Different Rooms collects songs and musical motifs composed, edited, and collaged by Chiu and Honer in the weeks between late 2024 and early 2025. Except for pieces composed from improvisations recorded with Jeff Parker and Josh Johnson in 2023 (heard on forthcoming singles “Side by Side” and “Different Rooms,” respectively), most of the ideas were initially developed during live performances on the duo’s fall 2024 EU tour, then fully realized when they returned to their home studios to record, arrange, and shape the music into album form in the beginning of 2025.

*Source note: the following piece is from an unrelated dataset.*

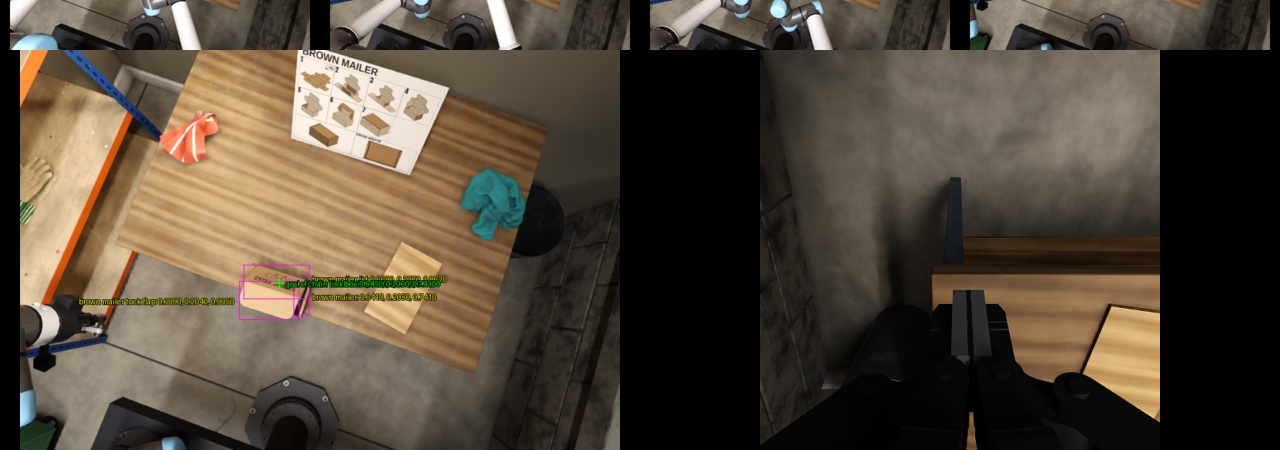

About the process, Chiu and Honer say: “This record marks an evolution in our approach to studio production. Our studios are side-by-side. When we were writing this album, you might have found us tracking viola stacks in one studio while, in the other, we were writing through-composed themes and rearranging the material. Granular synthesis and tape manipulation are key tools we use to create variation and movement in a composition. This process often yields surprising results, capturing the emotion but expressing it in unexpected ways. It feels essential that we embrace a bit of chance.”
Contrary to how Åland Islands – with its interwoven field recordings and atmospheric improvisations captured in the hyperreal landscapes of an archipelago in the Baltic Sea – completely transported listeners to another place, with Different Rooms, Chiu and Honer say “we want this music to meet you where you are.” It’s a decidedly urban album; field recordings still have a presence, but they come from scenes on train platforms, city streets, and rooms in their home, painting a quotidian sonic image that blurs the line between what the listener hears in their own environment and what is on the record.
The sonic and temporal abstraction between what is performed in real-time versus what is recorded, manipulated, and collaged is perfectly encapsulated in the album’s title Different Rooms, which literally refers to the fact that the material was recorded in different spaces, while figuratively reminding us that our shared experience of present time is one that is asynchronous, historied, and complex.